Kendall was represented Thursday by attorneys Julie E. Green and Howard M. Cooper of Todd & Weld LLP of Boston, Mass. Local attorney Robert King had previously represented Kendall.
Gomez made clear at the start of the proceedings that the issue was the constitutionality of the creation of the commission, not the merits of the complaints about Kendall before the commission. The commission was scheduled to hold hearings Thursday and again on Monday in the Kendall matter.
Cooper said the commission's action against Kendall, and the resultant publicity, had had a chilling effect on the judge. He said Kendall had suffered personal and judicial injury because of the media publicity.
Gomez said press coverage comes with the turf in these matters. However, he allowed Kendall to testify on his own behalf.
Under questioning by Green, Kendall said he had been under "intense scrutiny" about his bail decisions, and people were hostile toward him.
Under questioning by Green, Kendall said he had ruled on 400 cases, pointing out that none had been challenged. Kendall said the Judicial Watch complaint against him had been posted on its website and had caused him a lot of damag. "I feel as though I have the sword of Damocles hanging over me. It's an impediment to the performance of my judicial duties."

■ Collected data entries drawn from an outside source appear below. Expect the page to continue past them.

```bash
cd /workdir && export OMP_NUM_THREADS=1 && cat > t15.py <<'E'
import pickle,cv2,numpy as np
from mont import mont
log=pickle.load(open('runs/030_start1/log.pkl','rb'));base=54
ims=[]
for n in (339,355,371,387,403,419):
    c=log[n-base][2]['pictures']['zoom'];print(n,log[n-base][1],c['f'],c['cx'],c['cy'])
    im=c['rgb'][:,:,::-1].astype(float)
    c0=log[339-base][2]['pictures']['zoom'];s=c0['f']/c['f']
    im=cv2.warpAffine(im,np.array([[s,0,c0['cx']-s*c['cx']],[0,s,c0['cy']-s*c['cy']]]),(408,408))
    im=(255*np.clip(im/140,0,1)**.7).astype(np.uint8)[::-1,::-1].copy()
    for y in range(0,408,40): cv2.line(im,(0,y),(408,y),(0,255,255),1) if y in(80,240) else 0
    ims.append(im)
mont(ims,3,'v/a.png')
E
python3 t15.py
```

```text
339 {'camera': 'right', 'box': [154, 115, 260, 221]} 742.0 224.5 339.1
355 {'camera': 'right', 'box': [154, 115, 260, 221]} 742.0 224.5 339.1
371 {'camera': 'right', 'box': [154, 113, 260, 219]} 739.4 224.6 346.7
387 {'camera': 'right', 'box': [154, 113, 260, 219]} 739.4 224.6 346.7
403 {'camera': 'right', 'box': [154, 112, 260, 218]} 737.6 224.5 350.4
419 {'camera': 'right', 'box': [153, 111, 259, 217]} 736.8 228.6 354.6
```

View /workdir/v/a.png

After further objections by Hodge, Gomez called a brief sidebar conference before Kendall continued with his testimony.
Kendall said he was shunned by friends and colleagues as a result of the scrutiny.
Hodge asked him if he had ever filed any complaint with the commission about its activities.
Kendall didn't answer that question. After further questioning by Hodge about his reasons for bringing the case, Kendall switched the subject. "It is a matter of public record that Senator Russell has been –" Kendall began before Gomez cut him off.
Cooper argued throughout the day that the commission was not constitutionally created, that the Legislature had no authority to create it under the provisions of the Organic Act. He cited the Home Rule Act of the District of Columbia, which provides for an elected mayor and council. Under that act, Congress reviews all legislation passed by the council before it becomes law.
There was much discussion by both sides as to whether the commission constitutes a court. By law under the Organic Act, the Legislature has the authority to create courts. Hodge pointed out that the commission was created by the Legislature as an entity within the judicial branch. The very law that created the commission is the same act that created the Territorial Court (now the Superior Court).
A removal order by the commission is not effective unless the commission's decision is affirmed by the court after a review.
At the end of the day, Gomez noted, "there are a lot of issues here." After saying he would make a decision before Jan. 15, he said, "I don't know if parties are inclined to stand still until I make a decision."
Cooper said he had no objection. After a huddle with the five commission members, Hodge said, "Provided the Court needs that amount of time, the commission will do so."
Gomez then asked the attorneys to file post-trial briefs.
The courtroom was filled with spectators, including Mary Mingus of the Women's Coalition of St. Croix and Lynn Gittens Spencer of the V.I. Domestic Violence and Sexual Assault Council of the V. I., both of whom have filed complaints with the commission about Kendall's court decisions.